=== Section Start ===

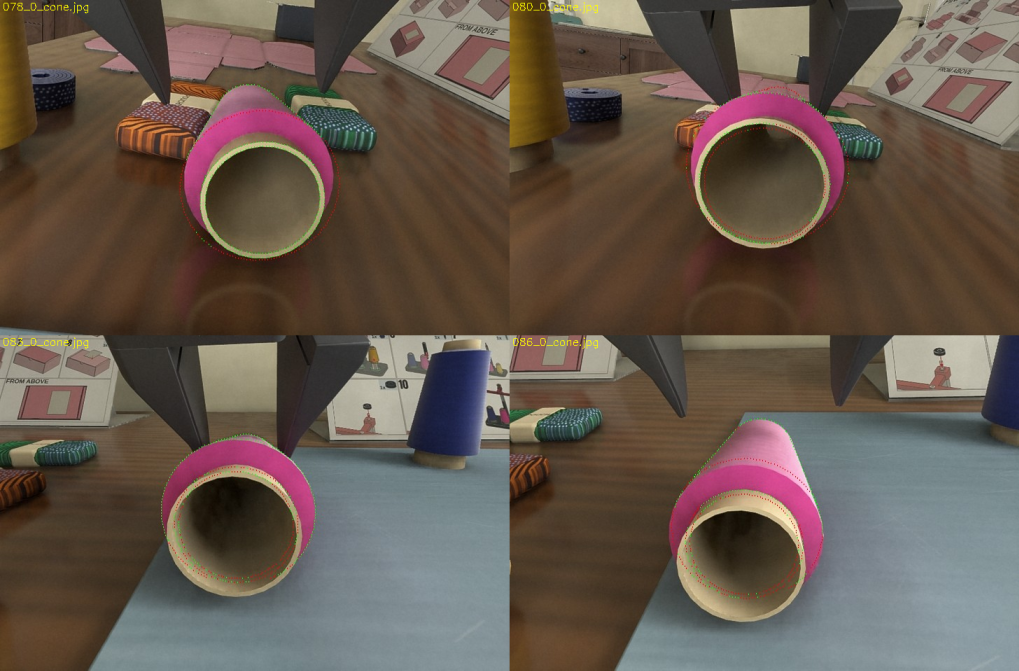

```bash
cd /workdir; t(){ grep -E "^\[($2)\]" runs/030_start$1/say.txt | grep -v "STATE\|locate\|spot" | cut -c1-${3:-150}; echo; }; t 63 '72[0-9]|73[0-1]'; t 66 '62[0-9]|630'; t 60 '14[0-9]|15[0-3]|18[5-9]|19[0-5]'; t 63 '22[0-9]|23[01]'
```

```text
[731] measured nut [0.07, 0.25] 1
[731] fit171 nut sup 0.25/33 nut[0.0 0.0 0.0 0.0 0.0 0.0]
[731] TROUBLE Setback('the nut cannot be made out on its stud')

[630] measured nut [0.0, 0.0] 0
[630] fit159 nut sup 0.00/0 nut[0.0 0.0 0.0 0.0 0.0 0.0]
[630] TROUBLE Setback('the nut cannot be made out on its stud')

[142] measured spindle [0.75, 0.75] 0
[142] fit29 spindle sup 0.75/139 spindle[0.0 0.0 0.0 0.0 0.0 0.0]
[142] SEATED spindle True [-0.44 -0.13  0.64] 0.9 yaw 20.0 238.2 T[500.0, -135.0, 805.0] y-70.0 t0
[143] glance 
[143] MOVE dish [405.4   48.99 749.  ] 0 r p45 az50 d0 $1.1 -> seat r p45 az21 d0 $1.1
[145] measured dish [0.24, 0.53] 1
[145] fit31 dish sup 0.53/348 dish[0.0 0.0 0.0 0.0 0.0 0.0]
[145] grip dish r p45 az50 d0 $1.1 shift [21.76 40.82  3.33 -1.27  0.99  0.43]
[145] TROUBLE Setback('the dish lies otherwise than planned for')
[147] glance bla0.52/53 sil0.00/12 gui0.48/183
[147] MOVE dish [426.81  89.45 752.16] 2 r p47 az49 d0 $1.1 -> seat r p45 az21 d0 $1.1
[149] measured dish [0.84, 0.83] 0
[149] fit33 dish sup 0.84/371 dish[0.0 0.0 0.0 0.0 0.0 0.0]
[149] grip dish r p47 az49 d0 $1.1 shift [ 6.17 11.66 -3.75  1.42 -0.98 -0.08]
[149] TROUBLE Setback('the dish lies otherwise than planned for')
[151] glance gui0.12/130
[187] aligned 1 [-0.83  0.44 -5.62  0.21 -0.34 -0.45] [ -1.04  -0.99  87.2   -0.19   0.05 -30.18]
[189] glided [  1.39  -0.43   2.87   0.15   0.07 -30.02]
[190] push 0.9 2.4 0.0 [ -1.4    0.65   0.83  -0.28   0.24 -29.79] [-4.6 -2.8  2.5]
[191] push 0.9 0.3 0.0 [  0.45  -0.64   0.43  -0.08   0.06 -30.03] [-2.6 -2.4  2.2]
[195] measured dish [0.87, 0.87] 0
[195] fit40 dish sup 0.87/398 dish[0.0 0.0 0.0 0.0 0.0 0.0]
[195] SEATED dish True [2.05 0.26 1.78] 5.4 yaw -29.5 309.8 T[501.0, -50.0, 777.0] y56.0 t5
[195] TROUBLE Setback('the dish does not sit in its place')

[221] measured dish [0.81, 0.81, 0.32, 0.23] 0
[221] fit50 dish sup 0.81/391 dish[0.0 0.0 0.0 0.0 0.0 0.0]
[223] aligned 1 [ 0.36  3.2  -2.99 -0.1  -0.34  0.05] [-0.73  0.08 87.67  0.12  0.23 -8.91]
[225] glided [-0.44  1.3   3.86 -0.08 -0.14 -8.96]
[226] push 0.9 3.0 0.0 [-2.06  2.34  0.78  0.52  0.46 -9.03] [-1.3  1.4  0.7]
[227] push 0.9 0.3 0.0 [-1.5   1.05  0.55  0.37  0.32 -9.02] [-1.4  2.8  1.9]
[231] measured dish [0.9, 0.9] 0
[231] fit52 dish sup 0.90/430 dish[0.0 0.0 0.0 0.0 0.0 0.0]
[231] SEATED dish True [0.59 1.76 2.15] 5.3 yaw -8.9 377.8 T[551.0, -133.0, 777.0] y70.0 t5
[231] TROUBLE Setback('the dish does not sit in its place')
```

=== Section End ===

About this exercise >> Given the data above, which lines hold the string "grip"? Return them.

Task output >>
[145] grip dish r p45 az50 d0 $1.1 shift [21.76 40.82  3.33 -1.27  0.99  0.43]
[149] grip dish r p47 az49 d0 $1.1 shift [ 6.17 11.66 -3.75  1.42 -0.98 -0.08]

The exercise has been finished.